La musique que j’associe au mot jazz, si tu veux y participer ou prendre part à la discussion, est attachée à une histoire. Il y a un langage. L’ignorer et dire “Oh ça ne m’intéresse pas, je veux juste faire mon truc”, tu ne vas que refaire ce qui a déjà été fait. Si tu as gommé tous les éléments qui ont fait cette musique à part l’improvisation, pourquoi tiens-tu à son appellation ? Ça peut rappeler cette manière dégueulasse qu’on les blancs de s’approprier ce qui ne leur appartient pas. Je peux facilement comprendre pourquoi cela peut offenser. Avec ce qu’on a vu récemment, surtout cette année, cela montre à quelle point ce truc est profond. On est pas loin des années 60. C’est toujours sous-jacent. Les gens disent “ah oui, c’est une société post-raciale”. Clairement pas. Je pense que la plupart des noirs américains ne disent pas ça. Seuls les blancs disent ça.
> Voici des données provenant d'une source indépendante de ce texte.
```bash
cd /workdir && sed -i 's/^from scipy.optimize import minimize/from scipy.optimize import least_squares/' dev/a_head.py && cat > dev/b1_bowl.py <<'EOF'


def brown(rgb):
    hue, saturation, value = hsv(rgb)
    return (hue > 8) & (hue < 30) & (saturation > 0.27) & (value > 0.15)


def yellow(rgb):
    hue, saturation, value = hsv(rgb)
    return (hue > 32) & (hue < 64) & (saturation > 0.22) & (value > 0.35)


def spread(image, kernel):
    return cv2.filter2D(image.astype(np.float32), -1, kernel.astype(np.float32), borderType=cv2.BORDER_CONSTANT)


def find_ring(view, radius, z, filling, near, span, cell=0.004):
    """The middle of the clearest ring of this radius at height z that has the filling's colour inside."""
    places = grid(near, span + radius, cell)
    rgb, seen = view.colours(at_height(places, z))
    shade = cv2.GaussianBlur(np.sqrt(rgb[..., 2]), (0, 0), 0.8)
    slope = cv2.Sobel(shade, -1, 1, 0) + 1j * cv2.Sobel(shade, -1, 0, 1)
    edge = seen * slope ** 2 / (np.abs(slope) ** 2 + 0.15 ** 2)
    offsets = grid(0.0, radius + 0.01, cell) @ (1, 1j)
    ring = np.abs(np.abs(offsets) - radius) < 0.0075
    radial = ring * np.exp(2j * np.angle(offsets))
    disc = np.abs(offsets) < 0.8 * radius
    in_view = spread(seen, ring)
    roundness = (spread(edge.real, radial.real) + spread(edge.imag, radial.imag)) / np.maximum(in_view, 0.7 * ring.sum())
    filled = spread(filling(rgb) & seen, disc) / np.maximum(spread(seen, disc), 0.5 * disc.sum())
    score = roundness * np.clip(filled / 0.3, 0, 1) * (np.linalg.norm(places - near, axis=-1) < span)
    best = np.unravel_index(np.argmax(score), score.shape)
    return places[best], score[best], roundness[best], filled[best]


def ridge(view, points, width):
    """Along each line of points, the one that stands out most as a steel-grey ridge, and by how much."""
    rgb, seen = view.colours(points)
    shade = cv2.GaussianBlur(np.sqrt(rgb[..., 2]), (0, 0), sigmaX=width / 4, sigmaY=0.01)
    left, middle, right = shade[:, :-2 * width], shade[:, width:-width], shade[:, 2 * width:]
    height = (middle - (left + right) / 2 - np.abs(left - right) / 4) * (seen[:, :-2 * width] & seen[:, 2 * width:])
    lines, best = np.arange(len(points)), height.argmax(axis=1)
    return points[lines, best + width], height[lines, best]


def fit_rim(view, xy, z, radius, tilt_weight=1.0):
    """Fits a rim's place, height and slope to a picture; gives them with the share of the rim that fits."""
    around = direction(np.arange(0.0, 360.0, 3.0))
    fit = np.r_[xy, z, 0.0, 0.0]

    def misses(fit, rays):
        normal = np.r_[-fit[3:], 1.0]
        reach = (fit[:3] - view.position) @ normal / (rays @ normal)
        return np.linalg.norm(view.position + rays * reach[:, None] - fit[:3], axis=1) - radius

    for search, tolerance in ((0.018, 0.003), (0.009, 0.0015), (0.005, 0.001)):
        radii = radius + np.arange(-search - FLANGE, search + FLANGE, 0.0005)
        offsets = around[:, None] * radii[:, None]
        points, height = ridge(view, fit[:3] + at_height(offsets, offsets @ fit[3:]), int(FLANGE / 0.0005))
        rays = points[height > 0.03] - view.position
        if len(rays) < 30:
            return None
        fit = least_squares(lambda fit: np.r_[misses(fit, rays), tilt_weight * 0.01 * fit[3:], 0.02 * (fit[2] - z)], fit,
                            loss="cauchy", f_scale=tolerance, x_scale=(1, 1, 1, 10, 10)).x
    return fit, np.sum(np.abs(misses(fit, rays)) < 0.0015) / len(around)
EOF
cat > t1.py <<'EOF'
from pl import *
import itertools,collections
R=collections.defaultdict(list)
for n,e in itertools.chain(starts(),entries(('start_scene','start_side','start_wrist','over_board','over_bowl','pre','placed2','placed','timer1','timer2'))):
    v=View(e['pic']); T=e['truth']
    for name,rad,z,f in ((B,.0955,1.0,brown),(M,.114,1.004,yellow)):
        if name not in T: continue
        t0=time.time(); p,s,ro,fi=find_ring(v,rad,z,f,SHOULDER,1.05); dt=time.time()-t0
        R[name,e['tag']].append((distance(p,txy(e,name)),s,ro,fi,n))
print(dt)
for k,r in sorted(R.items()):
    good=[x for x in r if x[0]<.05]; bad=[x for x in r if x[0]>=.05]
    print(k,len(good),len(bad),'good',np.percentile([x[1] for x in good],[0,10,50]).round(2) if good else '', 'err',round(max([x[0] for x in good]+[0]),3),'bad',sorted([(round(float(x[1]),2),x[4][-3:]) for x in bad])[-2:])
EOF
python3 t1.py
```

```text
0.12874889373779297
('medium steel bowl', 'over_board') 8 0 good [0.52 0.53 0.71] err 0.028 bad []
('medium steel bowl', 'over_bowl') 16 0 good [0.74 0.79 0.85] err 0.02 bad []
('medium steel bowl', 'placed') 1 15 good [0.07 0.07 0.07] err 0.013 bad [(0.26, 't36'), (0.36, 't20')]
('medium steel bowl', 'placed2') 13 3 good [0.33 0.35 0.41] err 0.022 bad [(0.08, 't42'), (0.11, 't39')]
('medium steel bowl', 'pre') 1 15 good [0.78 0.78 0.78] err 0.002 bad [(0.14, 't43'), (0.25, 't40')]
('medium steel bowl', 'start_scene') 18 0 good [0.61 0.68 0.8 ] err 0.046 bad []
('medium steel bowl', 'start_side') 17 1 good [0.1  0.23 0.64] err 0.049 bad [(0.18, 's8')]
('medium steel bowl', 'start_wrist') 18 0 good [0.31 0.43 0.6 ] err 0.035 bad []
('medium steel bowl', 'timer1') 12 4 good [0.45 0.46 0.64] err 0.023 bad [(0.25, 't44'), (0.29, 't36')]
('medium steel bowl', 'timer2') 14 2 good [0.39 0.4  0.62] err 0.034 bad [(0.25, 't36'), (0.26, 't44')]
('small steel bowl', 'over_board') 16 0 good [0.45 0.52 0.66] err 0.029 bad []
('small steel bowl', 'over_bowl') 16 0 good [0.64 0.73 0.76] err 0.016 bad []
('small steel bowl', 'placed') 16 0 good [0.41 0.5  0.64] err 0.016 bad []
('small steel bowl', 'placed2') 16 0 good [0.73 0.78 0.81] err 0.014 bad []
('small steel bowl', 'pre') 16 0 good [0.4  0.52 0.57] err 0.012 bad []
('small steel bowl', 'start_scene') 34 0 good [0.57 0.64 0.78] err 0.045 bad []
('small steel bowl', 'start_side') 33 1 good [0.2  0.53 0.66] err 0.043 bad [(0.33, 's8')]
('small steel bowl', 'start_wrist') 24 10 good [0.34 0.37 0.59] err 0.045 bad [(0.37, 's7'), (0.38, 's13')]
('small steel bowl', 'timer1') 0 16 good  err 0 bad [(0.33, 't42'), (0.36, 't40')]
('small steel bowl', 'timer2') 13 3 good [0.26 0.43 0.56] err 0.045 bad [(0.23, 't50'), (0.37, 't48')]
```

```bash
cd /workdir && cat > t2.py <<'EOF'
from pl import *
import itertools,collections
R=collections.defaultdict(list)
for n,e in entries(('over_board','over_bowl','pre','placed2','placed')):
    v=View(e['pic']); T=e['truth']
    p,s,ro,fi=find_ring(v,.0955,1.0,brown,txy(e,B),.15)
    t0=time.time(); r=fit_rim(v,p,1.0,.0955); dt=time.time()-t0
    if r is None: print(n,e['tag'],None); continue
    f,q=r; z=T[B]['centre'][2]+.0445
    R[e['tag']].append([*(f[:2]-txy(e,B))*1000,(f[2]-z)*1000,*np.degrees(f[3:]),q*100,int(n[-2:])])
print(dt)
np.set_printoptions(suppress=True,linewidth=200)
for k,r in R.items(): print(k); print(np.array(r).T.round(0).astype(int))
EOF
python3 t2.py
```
La musique que j’aime vient d’une culture spécifique, donc évidemment il y a beaucoup plus d’implications que ce dont je suis conscient. Comme j’aime cette musique et que je veux la référencer et la comprendre du mieux possible à travers ma propre musique, je ne peux séparer ces éléments. Mais au bout du compte, quand je pars jouer, je ne pense plus à tout ça. J’essaye juste de jouer et d’être sincère avec moi-même. Je ne me dis pas nécessairement “rendons hommage à Charlie Christian”. Apparemment [rires] je l’ai relevé et j’aime son jeu, mais quand il s'agit de jouer, c’est ce qui me passe par la tête ou ce qui fonctionne avec les gens avec lesquels je joue ce soir-là”.”

Lage Lund, guitariste.

Tiré d'une interview (en anglais) publiée sur le blog du club new-yorkais The Jazz Gallery.